In other words, prayer doesn’t just have a divine aim, it also has a divine origin. Now just think about that. Prayer comes from Him to you, just as prayer goes from you to Him. Prayer is the Father’s gift to you. You know, parents today a lot of times will give their kid a cell phone so the kid can call home no matter what. Well, the cell phone comes from the parent to the child, and the call for help comes from the child to the parent. Well, prayer’s a bit like that. Your heavenly Father-Mother God has given you a way to call on Him. As you and I remember that, and as we do call on Him for help, I don’t think we’re ever going to have to fear that prayer’s not up to the task, or that prayer is just preaching without practice.
spirituality.com host: Well, that was just such a wonderful comment, Channing. Do you have anything else you’d like to add before we close? That was just so great.

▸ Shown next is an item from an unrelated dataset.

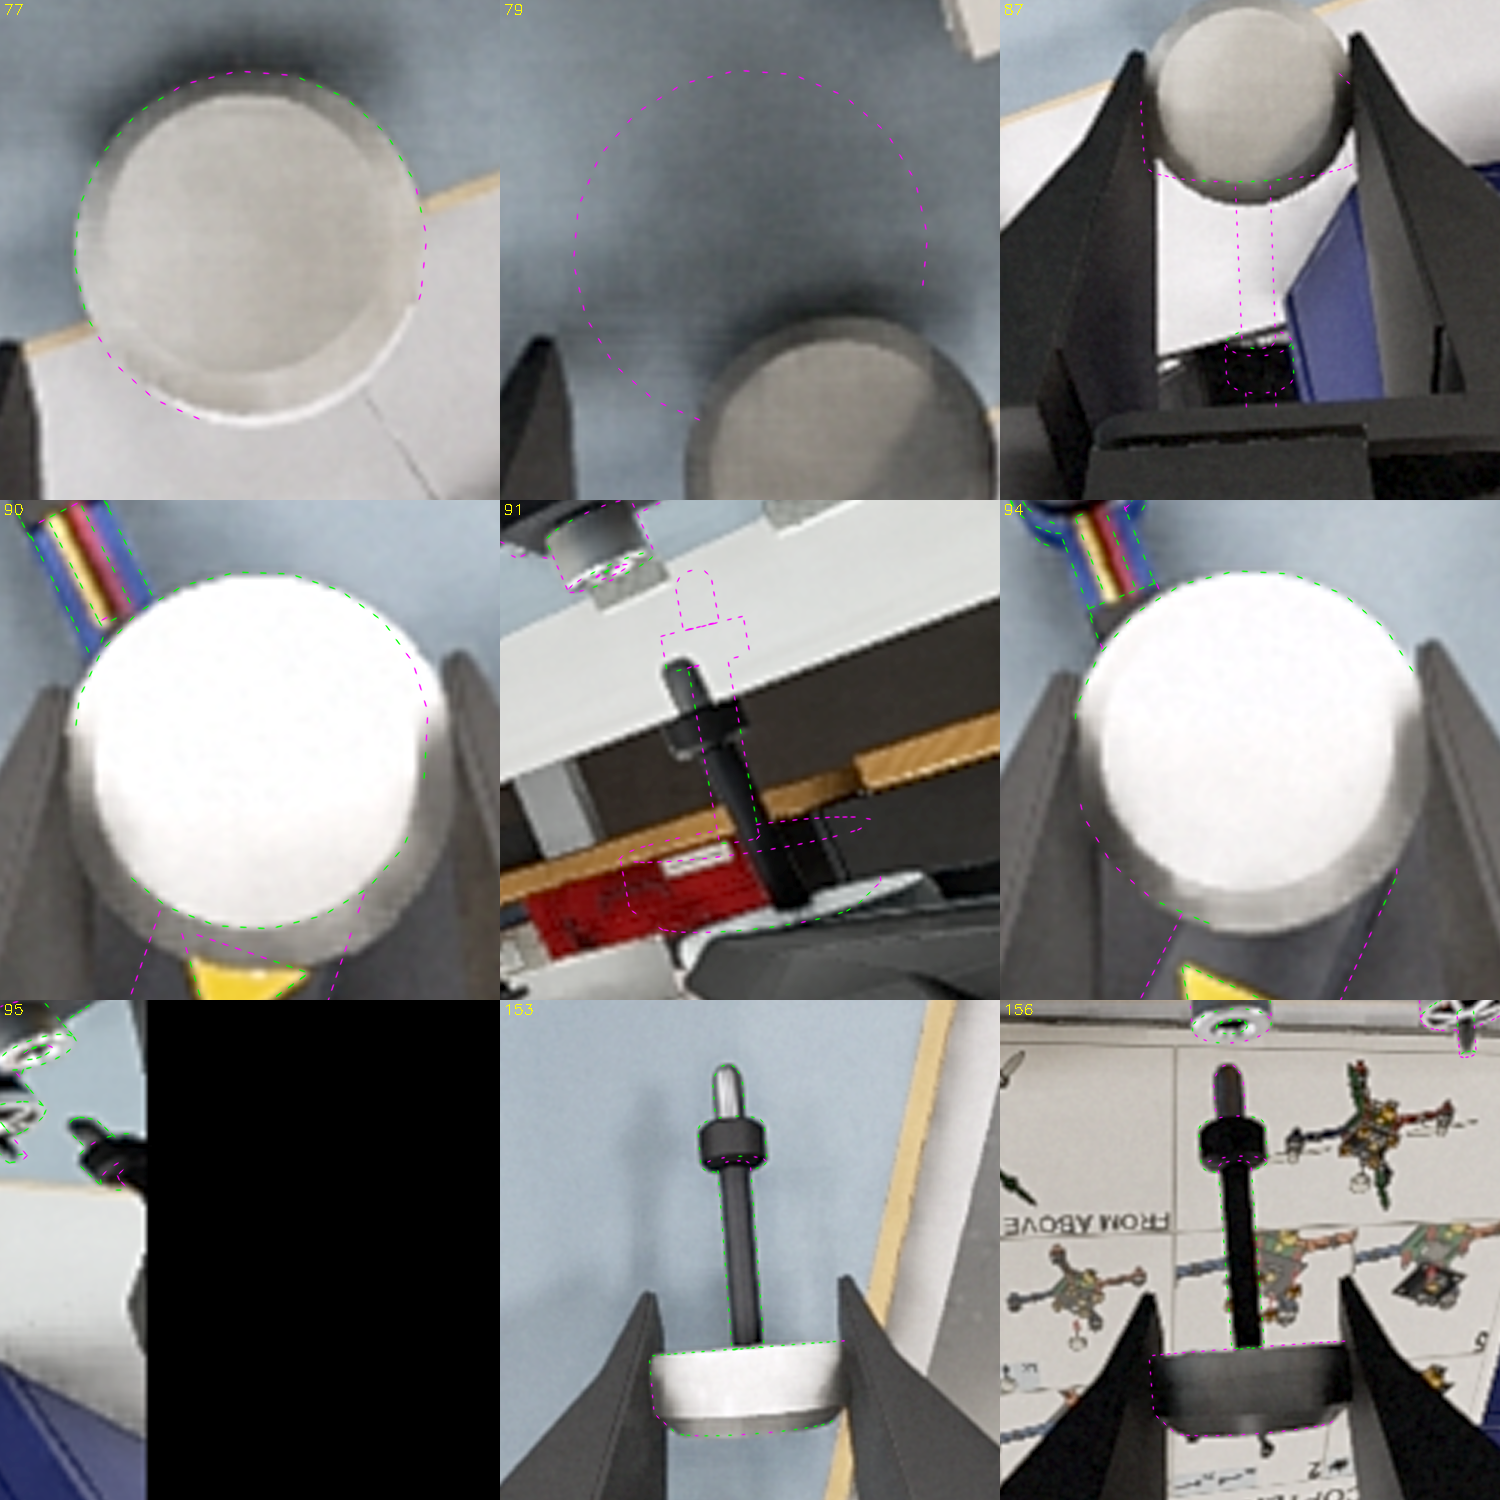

Channing: I’ll just say very, very briefly and I promise this will be super brief, there is one passage in the Bible that I don’t think we got around to talking about today. It’s a passage that says: “Humble yourselves in the sight of the Lord, and he shall lift you up.” And that would be a pretty great spiritual fact to take with you from today’s chat. Right at the moment when discouragement tries to crowd into one’s thought, right when a feeling of decline seems way too persistent, right then is when He shall lift you up. Right then is when He is right there with you, sustaining you and caring for you and not letting you fall. Right then is when His lifting up action is occurring on your behalf. Right then the Father holds you up high, lifts you to the point where you can see the path forward, can see the promise of healing, and can see that the promise is inevitable and is irresistible. I’ll let that be the final word.